Pour décoder un tableau religieux

Nouveau Testament

Auteurs : Eliane et Régis BURNET. Illustrations de Brunor.

Dommage que le sous-titre du livre soit inexact : il ne s’agit pas d’iconographie du Nouveau Testament, mais des seuls Evangiles : l’iconographie des Actes des Apôtres, des lettres pauliniennes et surtout de l’Apocalypse n’est pas prise en compte. A cela viennent s’ajouter trois chapitres traitant de l’iconographie de thèmes qui ne sont pas stricto sensu, bibliques : La descente aux enfers (mis à part les deux versets allusifs de 1 P 3, 18-19), La Vierge à l’enfant et surtout L’assomption de la Vierge (pp. 43-50) ou la dévotion au Sacré-Cœur (pp. 64-65), dont on se demande ce qu’ils viennent faire dans un ouvrage consacré au Nouveau Testament. Toujours par rapport au sous-titre annoncé, quelques must de l’iconographie des Evangiles ont été oubliés : l’Ecce homo - Christ devant Pilate - ; Les pèlerins d’Emmaüs ; les récits de guérison, les paraboles (Le fils prodigue ; Le bon samaritain..). Il aurait donc été plus juste de préciser en sous-titre : "Quelques scènes du Nouveau Testament et de la tradition chrétienne".

A part cela, les thèmes iconographiques des Evangiles sont soigneusement étudiés, et la différence entre les sources bibliques et les développements postérieurs - qu’ils soient sous forme de textes ou d’images - sont bien montrés. Pour une fois les auteurs ne sont pas simplement iconographes, mais connaissent les textes bibliques et la théologie chrétienne. Ils ne commettent pas l’erreur courante, qui consiste à situer l’iconographie du voile de Véronique comme un épisode de la Passion (p. 81). Chaque thème iconographique (Jardin des oliviers ; Noces de Cana ; Crucifixion...) est structuré en trois temps : - les textes (bibliques et extra-bibliques) ; - la traduction picturale ; - une partie intitulée "Ouverture", qui est un développement actualisant sur le thème. Dans Crucifixion, on a ainsi quelques notes sur les crucifixions dans la peinture de Bacon, dans Cène des observations sur la cène dans la publicité etc.

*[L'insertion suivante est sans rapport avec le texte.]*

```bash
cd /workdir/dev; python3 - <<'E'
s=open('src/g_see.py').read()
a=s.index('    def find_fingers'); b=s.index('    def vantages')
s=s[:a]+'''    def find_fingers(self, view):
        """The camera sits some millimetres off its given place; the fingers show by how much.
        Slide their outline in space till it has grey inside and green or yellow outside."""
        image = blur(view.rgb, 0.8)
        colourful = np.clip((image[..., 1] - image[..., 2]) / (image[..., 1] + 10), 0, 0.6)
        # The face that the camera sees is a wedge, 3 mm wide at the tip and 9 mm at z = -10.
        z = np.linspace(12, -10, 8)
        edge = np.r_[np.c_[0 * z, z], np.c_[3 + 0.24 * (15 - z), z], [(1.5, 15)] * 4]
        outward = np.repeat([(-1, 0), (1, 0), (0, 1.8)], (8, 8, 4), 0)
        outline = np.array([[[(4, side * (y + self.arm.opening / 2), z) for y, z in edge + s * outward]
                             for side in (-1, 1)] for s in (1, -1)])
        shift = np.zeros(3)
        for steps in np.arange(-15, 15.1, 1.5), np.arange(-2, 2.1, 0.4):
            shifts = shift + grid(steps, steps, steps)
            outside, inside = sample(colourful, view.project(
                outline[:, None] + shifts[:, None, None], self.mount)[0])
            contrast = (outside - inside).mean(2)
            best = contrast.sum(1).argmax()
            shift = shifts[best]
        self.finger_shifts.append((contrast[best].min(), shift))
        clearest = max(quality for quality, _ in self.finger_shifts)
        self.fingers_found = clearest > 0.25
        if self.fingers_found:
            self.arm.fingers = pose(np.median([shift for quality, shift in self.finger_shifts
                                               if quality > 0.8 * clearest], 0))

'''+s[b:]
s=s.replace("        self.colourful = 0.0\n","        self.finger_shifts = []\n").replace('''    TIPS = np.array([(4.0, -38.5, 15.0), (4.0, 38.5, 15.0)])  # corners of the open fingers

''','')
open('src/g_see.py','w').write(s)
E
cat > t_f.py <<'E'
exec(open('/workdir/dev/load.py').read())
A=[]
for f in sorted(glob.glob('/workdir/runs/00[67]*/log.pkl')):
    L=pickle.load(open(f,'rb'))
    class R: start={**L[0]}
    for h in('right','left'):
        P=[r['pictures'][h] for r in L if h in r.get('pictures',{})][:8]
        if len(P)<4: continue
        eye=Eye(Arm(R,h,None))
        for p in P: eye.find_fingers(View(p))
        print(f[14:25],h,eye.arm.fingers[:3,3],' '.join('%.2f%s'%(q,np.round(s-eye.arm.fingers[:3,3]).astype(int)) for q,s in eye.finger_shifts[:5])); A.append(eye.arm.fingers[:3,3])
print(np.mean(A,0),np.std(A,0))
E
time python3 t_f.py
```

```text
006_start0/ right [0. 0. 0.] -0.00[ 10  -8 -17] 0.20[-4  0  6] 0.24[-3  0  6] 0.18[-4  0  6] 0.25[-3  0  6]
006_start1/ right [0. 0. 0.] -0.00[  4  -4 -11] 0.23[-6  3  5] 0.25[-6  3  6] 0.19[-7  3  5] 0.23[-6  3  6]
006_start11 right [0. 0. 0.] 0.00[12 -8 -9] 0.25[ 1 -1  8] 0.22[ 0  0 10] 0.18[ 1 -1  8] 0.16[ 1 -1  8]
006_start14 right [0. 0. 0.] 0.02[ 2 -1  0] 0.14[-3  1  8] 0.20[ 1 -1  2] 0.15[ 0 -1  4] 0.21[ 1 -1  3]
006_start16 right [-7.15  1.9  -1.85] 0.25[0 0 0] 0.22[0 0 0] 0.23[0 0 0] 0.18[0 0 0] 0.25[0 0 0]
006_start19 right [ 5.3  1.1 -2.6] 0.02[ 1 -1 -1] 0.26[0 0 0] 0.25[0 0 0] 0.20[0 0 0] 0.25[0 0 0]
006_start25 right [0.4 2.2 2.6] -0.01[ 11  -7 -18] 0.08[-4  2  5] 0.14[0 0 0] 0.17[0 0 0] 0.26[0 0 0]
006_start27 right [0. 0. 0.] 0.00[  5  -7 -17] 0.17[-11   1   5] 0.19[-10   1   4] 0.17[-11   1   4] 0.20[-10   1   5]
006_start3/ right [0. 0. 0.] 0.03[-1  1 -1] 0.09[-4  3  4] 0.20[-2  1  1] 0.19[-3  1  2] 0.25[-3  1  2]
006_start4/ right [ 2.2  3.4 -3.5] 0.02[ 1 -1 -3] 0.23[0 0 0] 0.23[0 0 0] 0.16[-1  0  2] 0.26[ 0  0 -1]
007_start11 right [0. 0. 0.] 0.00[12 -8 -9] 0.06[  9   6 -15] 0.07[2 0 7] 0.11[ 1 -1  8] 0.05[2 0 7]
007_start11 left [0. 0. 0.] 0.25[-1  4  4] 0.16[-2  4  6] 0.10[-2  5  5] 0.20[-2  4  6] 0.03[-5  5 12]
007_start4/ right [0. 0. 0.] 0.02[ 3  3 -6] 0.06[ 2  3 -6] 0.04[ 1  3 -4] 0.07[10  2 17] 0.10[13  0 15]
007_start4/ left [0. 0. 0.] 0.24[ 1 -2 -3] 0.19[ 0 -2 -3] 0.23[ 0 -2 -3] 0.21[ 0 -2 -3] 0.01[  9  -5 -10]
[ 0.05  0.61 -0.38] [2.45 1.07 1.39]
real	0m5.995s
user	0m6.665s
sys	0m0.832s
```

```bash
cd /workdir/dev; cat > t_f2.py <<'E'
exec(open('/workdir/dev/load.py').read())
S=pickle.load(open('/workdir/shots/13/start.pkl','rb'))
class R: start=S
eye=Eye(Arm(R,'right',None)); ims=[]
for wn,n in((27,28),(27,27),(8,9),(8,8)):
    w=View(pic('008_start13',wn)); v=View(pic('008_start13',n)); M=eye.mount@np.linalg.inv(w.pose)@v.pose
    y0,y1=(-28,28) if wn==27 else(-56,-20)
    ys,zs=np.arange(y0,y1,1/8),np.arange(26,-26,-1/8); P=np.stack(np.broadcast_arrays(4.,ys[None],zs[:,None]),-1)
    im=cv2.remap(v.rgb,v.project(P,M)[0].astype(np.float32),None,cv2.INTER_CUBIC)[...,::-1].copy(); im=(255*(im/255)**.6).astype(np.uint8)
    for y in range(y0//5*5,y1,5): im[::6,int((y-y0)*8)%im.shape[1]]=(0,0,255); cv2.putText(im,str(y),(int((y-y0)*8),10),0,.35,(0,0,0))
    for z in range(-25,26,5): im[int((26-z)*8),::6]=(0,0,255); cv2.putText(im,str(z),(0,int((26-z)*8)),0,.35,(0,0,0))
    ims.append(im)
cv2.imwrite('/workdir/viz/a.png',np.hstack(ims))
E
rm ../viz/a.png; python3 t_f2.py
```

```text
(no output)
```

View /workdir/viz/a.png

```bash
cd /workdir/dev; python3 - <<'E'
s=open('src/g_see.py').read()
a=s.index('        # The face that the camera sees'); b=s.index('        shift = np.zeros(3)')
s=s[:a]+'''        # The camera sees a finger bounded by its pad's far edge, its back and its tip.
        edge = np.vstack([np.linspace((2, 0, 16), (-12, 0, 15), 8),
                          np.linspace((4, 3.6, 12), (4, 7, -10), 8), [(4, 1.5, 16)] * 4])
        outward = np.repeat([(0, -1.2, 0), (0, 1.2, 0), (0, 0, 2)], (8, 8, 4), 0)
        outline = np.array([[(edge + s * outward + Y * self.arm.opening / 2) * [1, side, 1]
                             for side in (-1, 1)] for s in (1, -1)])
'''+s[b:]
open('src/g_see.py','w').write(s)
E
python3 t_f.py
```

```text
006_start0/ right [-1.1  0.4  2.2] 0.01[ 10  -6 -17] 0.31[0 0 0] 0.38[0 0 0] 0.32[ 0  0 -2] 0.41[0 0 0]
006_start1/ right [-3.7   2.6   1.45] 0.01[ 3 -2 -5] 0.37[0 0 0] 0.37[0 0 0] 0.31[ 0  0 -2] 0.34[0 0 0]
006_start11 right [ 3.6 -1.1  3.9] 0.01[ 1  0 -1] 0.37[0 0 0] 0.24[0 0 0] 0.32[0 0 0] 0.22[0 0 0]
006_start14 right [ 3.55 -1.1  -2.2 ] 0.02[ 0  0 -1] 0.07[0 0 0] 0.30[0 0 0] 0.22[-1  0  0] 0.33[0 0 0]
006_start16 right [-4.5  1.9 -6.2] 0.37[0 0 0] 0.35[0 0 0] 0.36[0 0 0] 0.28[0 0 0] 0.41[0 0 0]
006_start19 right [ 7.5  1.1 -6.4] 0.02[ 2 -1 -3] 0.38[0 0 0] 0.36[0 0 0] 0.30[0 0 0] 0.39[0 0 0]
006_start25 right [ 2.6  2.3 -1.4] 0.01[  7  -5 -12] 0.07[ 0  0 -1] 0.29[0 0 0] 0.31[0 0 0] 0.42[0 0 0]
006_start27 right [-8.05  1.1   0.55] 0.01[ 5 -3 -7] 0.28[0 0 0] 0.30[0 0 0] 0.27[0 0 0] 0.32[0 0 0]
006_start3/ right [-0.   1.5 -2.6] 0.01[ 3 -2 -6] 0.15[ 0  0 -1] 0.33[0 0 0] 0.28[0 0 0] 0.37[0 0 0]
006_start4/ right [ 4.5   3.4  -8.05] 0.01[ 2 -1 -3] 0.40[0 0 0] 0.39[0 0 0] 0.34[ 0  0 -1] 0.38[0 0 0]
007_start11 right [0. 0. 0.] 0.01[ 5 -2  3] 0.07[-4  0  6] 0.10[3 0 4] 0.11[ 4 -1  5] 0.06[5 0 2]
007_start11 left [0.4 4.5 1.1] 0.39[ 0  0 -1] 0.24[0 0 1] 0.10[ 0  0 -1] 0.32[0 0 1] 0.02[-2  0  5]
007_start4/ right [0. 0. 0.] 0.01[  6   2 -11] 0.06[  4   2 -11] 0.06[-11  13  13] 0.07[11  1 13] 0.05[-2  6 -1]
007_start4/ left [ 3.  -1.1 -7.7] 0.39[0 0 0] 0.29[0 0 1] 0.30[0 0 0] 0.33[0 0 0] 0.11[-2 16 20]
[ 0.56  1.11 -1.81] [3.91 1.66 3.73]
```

Si le rapport texte biblique- iconographie est bien étudié, en revanche il manque une dimension importante qui explique la genèse et le développement de cette iconographie : les emprunts aux motifs païens, beaucoup plus nombreux et importants que ce que les a. nous en disent (par ex. pour les motifs de La vierge à l’enfant, ou de La descente aux enfers).

Autres qualités : - des dessins originaux et colorés viennent en appui à certaines explications iconographiques ; - d’utiles rappels de questions iconographiques sont parfois proposés dans les marges (par ex. les explications sur les "nimbes" ou "auréoles" ; le monogramme, le chrisme, l’anagramme (p. 61). - une synthétique "chronologie de l’art religieux chrétien" (pp. 155-158), qui devrait être toutefois complété par quelques exemples de réalisations artistiques remarquables hors de France (Allemagne, Italie..)

Quelques erreurs ou approximations sont à relever : la Crucifixion blanche de Chagall n’est pas une interprétation "poétique", mais politique et militante : elle fut la réponse du peintre juif aux crimes nazis de la "nuit de cristal" (p. 84) ; les a. semblent méconnaître l’iconographie luthérienne du crucifié, traduction visuelle de la theologia crucis de Luther (p. 83).
Malgré quelques manques et imperfections cet ouvrage, réalisé par deux universitaires - une mère et son fils - est à recommander par son sérieux et sa clarté pédagogique. On attend une suite de leur part.